Measure E

It’s been over a week since Election Day, and with 90% of ballots counted, Measure E continues to hold steady with 53% of the vote! This is a big victory for affordable housing and homelessness prevention in San Jose. We can’t thank our coalition partners, campaign contributors, and individual supporters enough for their faith and support these past few weeks. We are planning a community celebration during Affordable Housing Week in May so stay tuned for a save the date!

The Mayor’s March Budget Message released on Friday included recommendations for the allocation of Measure E funds, which are expected to begin being collected in July. (see more below). The Mayor’s recommendations follow the initial spending plan approved by the City Council in December that allocate Measure E funding as follows:

  • 45 percent for extremely low-income households (below 30% of area median income)
  • 35 percent for very low-income (VLI) and low-income (LI) households (30-80% of AMI)
  • About 10 percent for moderate-income households (80-120% of AMI) and below-market rate housing
  • 10 percent for homeless prevention activities

San José Mayor’s Budget Message

These are difficult times to forecast, and the Mayor’s Budget Message initially focuses appropriately on the City’s response to the coronavirus.  Affordable Housing and Homelessness Solutions funded by Measure E were identified as the second of three priority areas, and spoke to the real impact that the measure’s passage will have on the City’s ability to act. Measure E was a big push for SV@Home over the last months, and we were grateful to be acknowledged by the Mayor for our role.

The message included a number of actions of interest to the housing community. Highlights include:

Measure E— As detailed in the message, most of the new funding from Measure E will be used to expand current resources for developing affordable housing. But the Mayor identified a number of immediate priorities. These included: identifying sites for additional Bridge Housing Communities (small home communities for the homeless), immediate ramping up of public and private investment in homelessness prevention, new programs aimed at homeless students, additional investment in policies and programs to promote accessory dwelling units (ADUs), and continued work on establishing a navigation center for people experiencing homelessness in the City.

New Development Services Action Team—The Mayor is proposing the creation of a new Development Services Action Team led by a new Deputy City Manager who will provide coordination and oversight of the development decisions made by the following departments—Planning and Building, Fire, and Public Works (and occasionally Environmental Services, Parks, Transportation, and Housing).
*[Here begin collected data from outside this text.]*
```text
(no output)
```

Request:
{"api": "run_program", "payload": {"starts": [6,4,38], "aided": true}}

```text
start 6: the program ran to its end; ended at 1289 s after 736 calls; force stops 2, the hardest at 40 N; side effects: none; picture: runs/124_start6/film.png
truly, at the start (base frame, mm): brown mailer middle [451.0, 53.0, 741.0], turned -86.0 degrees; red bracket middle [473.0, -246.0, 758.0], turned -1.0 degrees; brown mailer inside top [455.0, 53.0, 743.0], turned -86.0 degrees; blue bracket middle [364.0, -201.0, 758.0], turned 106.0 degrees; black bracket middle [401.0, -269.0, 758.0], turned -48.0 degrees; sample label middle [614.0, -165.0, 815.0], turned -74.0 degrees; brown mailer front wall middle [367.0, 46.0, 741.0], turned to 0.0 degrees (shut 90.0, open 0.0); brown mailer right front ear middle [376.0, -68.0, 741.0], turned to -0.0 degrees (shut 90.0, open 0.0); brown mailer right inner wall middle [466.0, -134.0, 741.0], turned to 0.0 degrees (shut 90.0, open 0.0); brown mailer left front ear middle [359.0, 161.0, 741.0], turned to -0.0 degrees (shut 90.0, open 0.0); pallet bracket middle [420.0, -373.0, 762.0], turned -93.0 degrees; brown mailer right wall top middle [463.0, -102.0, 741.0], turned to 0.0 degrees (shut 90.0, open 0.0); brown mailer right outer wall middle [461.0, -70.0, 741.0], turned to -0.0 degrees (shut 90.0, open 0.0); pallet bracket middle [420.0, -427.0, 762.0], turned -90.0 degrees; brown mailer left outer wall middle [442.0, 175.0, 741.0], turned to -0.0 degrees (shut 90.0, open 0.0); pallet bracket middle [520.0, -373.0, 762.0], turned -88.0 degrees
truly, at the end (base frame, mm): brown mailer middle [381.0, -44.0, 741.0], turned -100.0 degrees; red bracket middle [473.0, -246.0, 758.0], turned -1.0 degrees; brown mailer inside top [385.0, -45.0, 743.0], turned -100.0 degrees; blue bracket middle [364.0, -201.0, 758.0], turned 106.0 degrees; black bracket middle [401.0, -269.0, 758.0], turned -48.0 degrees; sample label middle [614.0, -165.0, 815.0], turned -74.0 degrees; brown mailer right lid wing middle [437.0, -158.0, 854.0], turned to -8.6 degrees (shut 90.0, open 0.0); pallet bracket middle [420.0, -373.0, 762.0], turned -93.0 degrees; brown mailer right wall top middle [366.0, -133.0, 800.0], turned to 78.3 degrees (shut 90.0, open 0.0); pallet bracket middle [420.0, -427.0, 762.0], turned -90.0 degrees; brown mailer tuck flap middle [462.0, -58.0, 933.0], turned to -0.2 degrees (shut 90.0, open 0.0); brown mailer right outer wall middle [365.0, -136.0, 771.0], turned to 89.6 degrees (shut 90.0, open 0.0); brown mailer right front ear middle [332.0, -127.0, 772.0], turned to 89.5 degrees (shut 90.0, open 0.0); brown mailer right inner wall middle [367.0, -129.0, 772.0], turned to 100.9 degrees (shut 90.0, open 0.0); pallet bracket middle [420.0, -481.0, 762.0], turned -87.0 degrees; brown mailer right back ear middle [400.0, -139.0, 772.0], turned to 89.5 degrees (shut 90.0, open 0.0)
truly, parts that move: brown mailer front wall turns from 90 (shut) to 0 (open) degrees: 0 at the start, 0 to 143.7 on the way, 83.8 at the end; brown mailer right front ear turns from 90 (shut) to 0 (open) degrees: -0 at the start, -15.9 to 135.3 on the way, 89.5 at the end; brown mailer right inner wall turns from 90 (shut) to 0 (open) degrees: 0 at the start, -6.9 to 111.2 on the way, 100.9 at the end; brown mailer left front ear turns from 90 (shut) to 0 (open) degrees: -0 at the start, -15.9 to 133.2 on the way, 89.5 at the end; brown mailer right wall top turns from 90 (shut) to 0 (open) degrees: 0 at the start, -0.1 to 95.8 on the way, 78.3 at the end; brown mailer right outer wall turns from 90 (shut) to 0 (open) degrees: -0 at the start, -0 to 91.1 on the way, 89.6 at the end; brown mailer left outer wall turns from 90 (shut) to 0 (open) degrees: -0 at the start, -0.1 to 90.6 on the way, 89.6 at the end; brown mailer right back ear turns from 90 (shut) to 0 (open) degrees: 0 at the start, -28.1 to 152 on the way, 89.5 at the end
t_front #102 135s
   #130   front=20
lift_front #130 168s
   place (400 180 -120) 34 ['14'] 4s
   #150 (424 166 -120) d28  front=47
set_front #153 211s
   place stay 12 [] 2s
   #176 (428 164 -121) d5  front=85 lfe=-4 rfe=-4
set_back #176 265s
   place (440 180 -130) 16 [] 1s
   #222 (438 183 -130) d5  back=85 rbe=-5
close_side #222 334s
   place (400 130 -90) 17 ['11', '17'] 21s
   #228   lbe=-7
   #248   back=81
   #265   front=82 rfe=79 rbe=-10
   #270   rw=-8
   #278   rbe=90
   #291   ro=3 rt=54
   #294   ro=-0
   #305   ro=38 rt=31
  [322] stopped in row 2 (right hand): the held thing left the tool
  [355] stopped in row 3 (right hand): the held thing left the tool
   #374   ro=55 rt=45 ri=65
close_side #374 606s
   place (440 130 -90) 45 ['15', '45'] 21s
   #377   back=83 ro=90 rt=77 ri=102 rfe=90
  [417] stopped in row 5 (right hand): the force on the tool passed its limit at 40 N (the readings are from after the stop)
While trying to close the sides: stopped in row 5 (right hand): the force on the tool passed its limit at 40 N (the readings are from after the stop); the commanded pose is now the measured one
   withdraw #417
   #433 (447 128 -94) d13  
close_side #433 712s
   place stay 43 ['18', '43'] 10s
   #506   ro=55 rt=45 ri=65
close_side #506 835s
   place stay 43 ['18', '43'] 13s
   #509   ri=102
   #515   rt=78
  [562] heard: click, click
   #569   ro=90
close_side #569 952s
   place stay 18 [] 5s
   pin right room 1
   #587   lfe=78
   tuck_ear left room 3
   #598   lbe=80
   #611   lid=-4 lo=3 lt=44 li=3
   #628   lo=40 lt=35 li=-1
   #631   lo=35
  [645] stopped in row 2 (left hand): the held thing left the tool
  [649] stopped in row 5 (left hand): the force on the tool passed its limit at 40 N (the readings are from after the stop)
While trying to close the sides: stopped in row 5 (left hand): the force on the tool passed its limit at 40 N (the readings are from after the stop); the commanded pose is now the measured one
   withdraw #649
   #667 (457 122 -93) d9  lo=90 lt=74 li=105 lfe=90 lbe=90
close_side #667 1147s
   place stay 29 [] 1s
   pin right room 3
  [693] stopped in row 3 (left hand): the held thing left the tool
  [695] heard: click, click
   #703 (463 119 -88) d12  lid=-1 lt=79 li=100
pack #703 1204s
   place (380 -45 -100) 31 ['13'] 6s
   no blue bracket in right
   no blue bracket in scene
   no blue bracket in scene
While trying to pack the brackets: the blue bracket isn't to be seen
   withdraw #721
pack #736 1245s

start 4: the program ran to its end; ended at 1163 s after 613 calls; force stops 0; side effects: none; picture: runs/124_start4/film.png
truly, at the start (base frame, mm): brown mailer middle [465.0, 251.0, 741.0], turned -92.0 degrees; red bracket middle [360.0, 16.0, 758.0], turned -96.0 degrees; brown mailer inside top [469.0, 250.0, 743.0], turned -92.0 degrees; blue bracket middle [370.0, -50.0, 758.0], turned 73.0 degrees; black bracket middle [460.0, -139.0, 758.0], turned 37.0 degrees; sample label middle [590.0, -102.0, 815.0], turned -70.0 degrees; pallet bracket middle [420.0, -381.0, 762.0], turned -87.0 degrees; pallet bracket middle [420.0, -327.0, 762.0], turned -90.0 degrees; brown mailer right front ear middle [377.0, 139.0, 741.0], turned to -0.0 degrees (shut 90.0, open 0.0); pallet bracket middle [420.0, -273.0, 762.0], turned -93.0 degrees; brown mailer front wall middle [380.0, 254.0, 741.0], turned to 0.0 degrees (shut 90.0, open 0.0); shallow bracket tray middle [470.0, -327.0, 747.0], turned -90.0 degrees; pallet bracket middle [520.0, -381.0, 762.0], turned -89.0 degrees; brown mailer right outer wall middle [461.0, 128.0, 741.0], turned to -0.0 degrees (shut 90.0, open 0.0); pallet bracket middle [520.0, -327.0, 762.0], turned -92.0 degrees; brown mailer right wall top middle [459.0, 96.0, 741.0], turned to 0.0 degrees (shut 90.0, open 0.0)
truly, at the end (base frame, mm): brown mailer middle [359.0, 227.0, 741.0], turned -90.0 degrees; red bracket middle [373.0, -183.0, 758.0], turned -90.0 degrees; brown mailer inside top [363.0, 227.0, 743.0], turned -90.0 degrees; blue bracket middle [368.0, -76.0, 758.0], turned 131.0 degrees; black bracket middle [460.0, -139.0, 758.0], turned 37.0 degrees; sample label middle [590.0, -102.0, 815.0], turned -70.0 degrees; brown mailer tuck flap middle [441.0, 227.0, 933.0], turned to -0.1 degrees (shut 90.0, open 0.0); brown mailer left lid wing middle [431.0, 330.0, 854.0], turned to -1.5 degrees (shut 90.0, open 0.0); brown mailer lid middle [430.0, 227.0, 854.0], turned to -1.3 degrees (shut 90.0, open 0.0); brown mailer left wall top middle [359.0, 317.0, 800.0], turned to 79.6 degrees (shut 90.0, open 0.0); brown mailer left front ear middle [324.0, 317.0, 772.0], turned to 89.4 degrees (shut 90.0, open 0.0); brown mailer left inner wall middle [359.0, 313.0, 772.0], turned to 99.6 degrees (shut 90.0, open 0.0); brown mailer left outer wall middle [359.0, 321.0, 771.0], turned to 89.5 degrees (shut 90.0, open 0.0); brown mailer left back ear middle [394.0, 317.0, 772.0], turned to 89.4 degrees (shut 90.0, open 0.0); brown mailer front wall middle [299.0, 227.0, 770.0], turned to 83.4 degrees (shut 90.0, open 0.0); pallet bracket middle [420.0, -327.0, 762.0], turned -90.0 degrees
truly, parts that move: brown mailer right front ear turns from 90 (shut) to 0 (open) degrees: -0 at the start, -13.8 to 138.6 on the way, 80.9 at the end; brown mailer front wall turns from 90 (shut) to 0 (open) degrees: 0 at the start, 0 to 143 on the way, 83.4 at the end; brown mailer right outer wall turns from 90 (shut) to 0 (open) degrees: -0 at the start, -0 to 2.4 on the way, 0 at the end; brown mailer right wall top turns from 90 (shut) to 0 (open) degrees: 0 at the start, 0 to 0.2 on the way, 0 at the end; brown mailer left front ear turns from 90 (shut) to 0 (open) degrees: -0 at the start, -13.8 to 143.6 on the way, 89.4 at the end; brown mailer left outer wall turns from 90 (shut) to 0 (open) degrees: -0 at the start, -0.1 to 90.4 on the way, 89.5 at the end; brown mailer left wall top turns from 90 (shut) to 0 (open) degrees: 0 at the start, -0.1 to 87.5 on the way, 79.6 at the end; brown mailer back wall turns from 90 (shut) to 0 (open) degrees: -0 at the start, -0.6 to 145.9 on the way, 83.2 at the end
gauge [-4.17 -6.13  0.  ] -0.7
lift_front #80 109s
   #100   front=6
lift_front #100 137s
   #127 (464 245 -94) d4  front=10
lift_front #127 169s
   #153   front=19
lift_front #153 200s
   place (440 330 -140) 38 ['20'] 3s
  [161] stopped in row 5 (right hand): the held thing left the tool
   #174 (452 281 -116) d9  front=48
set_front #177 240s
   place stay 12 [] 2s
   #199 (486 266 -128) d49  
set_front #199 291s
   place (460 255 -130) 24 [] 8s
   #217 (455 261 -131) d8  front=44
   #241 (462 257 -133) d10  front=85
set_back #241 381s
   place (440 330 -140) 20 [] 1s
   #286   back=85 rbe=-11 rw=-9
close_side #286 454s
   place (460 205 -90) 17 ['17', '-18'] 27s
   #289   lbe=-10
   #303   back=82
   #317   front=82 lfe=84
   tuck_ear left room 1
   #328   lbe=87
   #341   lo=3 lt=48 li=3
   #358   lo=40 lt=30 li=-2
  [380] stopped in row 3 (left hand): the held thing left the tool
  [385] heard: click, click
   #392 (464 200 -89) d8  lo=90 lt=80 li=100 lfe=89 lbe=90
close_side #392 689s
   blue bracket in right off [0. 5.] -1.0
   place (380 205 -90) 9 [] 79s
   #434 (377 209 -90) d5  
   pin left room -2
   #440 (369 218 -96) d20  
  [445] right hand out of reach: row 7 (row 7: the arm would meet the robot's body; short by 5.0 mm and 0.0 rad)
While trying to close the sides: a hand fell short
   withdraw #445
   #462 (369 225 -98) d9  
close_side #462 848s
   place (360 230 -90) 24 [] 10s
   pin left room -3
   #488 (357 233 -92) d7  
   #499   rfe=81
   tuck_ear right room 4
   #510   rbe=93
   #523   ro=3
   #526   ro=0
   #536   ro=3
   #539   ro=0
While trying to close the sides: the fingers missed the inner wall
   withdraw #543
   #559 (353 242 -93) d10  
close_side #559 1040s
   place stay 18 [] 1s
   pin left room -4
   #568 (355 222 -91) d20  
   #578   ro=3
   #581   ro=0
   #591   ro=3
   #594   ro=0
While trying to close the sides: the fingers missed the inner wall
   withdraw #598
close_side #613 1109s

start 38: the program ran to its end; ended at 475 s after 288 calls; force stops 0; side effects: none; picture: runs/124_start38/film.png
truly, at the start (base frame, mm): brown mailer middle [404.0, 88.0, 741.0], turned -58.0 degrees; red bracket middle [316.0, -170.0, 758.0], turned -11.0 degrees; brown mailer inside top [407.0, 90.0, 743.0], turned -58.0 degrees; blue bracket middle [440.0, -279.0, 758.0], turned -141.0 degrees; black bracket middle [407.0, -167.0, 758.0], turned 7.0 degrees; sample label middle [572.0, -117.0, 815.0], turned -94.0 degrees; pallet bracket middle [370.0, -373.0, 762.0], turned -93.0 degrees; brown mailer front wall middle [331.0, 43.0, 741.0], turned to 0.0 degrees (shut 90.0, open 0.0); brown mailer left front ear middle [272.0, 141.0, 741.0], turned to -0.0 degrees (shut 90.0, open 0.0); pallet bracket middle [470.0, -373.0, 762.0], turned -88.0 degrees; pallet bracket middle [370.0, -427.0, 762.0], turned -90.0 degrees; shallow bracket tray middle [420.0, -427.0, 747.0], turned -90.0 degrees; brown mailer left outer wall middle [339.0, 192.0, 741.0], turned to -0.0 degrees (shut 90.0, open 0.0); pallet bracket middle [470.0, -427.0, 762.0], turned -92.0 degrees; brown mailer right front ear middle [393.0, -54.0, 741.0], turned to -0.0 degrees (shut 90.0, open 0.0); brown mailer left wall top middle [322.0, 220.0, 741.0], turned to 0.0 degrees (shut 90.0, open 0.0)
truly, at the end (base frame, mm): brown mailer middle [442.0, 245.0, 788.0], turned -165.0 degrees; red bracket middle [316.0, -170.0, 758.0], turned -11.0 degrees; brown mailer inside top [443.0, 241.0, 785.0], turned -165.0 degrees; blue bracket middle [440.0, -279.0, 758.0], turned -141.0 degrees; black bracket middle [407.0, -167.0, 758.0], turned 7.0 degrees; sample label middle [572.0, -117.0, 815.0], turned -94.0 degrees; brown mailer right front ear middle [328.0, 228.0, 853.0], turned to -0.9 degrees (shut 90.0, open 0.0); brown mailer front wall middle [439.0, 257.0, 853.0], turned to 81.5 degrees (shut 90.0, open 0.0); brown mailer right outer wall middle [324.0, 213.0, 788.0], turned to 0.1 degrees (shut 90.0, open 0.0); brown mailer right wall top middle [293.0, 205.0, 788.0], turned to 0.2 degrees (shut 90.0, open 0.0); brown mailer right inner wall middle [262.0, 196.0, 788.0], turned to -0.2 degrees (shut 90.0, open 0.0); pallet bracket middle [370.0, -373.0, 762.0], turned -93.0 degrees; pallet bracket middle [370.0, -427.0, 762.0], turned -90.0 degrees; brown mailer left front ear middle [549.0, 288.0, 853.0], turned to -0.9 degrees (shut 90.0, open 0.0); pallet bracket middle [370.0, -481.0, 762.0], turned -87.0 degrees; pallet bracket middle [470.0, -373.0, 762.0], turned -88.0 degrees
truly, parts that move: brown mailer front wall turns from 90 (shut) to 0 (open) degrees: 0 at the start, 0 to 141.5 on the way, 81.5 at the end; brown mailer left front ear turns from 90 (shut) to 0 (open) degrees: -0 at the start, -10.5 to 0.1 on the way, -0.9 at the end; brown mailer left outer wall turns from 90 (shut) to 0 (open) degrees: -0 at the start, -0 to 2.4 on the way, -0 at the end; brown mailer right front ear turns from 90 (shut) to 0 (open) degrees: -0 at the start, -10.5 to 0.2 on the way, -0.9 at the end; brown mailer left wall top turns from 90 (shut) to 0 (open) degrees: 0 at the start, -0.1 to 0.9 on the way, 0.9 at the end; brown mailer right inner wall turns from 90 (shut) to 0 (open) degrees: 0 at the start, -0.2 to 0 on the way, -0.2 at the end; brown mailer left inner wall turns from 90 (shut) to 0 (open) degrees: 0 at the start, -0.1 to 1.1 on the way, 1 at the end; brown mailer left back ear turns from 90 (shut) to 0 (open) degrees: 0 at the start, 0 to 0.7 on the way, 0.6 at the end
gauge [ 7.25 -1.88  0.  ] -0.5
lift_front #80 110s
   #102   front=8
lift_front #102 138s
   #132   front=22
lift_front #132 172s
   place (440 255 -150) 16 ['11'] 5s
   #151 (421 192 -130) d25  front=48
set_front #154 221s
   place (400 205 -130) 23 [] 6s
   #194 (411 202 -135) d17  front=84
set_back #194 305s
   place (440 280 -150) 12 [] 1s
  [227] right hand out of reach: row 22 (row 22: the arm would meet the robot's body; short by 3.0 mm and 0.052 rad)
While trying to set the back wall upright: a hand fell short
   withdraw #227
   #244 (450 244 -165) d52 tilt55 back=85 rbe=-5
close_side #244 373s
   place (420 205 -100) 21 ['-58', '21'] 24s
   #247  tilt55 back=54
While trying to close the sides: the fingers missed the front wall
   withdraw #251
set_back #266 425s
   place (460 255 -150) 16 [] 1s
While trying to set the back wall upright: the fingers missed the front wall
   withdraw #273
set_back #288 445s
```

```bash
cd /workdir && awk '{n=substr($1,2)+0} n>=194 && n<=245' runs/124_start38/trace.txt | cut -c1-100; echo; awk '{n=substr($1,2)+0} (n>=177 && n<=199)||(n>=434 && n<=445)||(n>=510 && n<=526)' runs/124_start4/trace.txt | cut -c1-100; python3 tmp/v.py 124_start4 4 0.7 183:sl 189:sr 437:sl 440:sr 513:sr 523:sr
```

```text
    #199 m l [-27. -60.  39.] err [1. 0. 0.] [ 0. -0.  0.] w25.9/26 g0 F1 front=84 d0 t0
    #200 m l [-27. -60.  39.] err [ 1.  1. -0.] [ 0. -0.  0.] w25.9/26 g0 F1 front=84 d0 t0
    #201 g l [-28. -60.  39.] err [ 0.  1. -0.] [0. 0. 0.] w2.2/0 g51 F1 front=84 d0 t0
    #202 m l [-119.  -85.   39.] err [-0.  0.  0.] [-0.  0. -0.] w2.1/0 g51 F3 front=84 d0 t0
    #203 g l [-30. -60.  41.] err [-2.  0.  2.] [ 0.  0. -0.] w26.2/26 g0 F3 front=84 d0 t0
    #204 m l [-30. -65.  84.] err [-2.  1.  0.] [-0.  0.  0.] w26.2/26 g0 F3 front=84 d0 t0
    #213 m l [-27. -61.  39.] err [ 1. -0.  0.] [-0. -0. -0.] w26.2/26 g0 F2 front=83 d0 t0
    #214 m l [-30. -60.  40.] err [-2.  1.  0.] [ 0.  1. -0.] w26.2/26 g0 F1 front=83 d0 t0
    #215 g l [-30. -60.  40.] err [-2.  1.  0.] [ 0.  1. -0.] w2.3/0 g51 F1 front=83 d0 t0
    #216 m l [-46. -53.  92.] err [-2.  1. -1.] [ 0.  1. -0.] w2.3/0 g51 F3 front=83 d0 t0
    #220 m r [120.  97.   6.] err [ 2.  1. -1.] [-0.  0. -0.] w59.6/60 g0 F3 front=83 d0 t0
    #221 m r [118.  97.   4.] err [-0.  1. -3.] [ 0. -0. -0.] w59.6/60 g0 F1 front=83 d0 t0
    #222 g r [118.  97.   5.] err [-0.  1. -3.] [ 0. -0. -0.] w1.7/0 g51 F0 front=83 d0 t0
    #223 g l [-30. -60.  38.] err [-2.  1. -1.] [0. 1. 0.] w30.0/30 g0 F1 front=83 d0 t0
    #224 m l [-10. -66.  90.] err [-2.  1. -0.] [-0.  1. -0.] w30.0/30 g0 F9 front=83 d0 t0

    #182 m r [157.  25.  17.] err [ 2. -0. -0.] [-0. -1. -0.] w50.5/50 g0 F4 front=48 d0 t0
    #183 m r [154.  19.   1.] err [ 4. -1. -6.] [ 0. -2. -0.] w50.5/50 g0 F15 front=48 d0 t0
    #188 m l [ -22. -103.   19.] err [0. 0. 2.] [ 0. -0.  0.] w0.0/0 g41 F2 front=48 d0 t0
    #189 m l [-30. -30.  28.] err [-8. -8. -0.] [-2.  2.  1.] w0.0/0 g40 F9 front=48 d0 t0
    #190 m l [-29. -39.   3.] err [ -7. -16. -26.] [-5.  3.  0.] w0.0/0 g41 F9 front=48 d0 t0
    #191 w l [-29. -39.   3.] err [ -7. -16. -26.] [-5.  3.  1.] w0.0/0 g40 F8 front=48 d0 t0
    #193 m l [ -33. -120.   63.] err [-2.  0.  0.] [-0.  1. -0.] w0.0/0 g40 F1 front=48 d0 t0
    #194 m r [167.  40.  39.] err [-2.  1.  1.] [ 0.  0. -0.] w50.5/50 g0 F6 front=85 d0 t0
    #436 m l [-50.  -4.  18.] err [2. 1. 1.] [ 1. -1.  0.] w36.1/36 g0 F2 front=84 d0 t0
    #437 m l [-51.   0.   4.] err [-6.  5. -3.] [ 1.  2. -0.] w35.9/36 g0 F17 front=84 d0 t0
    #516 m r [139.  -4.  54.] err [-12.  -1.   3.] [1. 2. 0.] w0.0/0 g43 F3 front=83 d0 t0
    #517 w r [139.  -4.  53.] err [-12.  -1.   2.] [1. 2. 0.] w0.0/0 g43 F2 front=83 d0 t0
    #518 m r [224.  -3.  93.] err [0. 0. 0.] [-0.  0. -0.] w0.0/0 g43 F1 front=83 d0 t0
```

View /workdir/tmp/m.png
According to the memo, this will ensure that there is a single person responsible for change management, trouble-shooting, and meeting “clear outcome-focused metrics across all of the development services departments.“ The Mayor recommends that this program be intitially directed to future interim and permanent supportive housing sites. Additionally, the Mayor recommends that the City Attorney and City Manager return in the Spring with recommendations on whether and how the city can provide a geographic preference of homeless and lower-income households in a new City-funded development.

Commercial Space in Affordable Housing Development—The memo recommends that city departments, housing developers, and financing partners convene to develop a plan for alternative funding and financing that would cover the cost of ground floor active uses in affordable housing developments, which could include neighborhood services such as child care, laundry, and gyms. Affordable housing funding cannot be used to develop commercial space, so this has been a considerable challenge our development community.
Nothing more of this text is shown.